A key question the researchers had, she said, was "are HDACs binding to transcription factors and then forming specialized complexes or are they already present within distinct complexes prior to their binding to transcription factors?"

"Our results suggest that HDACs are part of specialized and pre-assembled complexes that then interact with transcription factors," Cristea said, adding that it "is tempting to hypothesize that these pre-assembled functional deacetylase units could allow for more rapid alterations to chromatin structures."

In addition to identifying a number of novel interactors, the researchers identified all the known major components of several key HDAC1 and HDAC2 complexes, Cristea said, adding that this was an important validation of their approach. She noted, however, that given the stringency of the requirements they used for identifying interactions as specific, it is likely that a number of more transient HDAC interactions are not represented in their network.

"For example," she said, "we know from previous work in my lab that the class IIa HDACs HDAC4, HDAC5 and HDAC9 interact with and are phosphorylated by the kinase Aurora B. This interaction was not depicted in our stringently-filtered list of interactions."

Cristea noted as well that HDAC interactions are likely to be cell-type specific to an extent. "Therefore, more studies will be needed to characterize HDAC interactions in other biologically relevant cell systems," she said.

The MSB work was performed in T cells, a choice, Cristea said, the researchers made because of the critical role of HDACs in T cell biology. She cited as an example the use of small molecule HDAC inhibitors for treatment of cutaneous T cell lymphomas.

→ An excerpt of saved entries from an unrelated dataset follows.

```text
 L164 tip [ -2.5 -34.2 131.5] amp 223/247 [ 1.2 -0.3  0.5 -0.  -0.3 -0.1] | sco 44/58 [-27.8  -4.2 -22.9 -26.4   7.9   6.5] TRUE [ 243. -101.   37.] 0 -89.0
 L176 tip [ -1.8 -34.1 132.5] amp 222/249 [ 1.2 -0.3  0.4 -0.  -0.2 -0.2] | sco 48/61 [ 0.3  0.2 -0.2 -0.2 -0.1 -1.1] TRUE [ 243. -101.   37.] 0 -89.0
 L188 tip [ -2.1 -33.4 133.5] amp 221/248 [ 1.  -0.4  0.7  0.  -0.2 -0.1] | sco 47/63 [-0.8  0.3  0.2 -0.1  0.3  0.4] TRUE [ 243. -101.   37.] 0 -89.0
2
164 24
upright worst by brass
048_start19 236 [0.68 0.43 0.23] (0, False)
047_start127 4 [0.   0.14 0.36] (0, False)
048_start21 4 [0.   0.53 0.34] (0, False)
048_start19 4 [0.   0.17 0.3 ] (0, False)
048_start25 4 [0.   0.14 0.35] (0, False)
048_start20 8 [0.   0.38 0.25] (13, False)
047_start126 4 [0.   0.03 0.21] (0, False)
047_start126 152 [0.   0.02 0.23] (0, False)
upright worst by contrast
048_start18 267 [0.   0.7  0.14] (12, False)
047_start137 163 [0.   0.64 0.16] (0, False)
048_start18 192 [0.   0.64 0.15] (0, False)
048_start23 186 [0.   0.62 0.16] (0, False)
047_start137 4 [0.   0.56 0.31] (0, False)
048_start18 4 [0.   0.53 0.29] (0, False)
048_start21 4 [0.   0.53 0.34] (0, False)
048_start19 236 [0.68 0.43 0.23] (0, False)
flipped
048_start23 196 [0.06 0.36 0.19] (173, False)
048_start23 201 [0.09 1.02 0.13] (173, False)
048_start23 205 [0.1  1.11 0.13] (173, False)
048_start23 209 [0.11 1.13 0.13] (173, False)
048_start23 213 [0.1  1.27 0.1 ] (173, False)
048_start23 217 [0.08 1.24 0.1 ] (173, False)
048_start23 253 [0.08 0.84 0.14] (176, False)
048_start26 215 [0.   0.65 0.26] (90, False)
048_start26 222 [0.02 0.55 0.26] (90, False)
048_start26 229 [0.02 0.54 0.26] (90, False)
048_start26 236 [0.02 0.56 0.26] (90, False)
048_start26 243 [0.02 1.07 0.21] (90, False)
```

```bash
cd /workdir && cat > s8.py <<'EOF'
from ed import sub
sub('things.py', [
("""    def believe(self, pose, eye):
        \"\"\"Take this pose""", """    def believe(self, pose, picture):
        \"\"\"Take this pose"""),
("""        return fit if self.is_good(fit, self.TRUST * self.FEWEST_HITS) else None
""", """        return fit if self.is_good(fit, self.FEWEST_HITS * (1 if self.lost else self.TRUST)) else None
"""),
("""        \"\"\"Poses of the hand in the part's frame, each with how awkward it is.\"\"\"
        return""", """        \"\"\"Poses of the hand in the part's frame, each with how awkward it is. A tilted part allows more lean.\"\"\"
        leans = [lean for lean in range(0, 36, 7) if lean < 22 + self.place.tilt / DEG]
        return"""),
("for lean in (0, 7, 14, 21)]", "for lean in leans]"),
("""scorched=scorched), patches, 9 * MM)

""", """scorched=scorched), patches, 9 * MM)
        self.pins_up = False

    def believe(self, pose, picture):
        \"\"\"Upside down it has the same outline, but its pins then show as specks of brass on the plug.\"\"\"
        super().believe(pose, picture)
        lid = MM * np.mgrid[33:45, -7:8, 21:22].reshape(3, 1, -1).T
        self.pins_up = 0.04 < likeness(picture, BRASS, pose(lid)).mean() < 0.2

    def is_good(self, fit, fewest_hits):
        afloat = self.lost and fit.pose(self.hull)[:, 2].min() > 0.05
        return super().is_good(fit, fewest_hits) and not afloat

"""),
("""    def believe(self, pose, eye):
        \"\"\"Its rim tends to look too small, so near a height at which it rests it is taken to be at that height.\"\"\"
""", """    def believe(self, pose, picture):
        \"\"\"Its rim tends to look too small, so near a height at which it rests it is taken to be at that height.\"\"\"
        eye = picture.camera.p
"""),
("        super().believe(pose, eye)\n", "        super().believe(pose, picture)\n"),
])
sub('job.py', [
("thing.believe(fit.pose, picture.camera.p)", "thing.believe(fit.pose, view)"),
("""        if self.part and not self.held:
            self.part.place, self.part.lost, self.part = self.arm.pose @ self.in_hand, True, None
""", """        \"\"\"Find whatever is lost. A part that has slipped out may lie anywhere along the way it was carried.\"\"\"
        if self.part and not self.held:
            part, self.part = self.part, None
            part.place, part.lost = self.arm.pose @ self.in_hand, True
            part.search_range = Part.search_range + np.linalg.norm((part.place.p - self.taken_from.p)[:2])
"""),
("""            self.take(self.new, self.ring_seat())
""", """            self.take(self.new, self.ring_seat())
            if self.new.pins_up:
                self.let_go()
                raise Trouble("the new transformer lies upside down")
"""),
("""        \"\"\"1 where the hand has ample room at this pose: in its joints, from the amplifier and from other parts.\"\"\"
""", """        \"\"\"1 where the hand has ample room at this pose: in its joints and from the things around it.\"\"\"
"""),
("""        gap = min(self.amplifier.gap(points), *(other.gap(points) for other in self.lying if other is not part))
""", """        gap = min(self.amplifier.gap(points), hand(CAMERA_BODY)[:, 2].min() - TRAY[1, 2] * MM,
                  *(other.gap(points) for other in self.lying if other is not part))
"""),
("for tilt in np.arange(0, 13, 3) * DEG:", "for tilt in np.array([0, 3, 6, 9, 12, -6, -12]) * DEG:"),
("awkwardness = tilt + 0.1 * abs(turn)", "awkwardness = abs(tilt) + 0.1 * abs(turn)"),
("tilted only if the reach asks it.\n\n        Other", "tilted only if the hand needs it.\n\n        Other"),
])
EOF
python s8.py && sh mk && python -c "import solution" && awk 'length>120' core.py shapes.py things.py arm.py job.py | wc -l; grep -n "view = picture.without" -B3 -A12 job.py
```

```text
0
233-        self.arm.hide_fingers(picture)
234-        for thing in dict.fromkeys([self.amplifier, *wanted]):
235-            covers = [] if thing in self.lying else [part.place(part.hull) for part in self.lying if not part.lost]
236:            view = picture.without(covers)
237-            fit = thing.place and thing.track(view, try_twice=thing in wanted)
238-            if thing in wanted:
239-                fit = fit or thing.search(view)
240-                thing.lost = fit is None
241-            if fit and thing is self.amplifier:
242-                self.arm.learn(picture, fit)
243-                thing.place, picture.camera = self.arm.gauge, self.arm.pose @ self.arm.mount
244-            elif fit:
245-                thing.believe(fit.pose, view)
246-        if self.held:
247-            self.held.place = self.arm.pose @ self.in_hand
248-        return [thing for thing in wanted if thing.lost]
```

Beyond her broad study of HDAC interactions, Cristea is particularly interested in the roles of chromatin remodeling enzymes during viral infection. In fact, she said, her lab's interest in HDAC interactions "started from this perspective, when our studies of virus-host interactions showed that both DNA and RNA viruses target deacetylases during the progression of viral infections."

In light of this finding, "establishing this baseline of knowledge regarding the landscape of HDAC interactions is critical," Cristea said, noting that moving forward it would allow her lab "to properly investigate the infection-dependent changes in HDAC interactions and functions."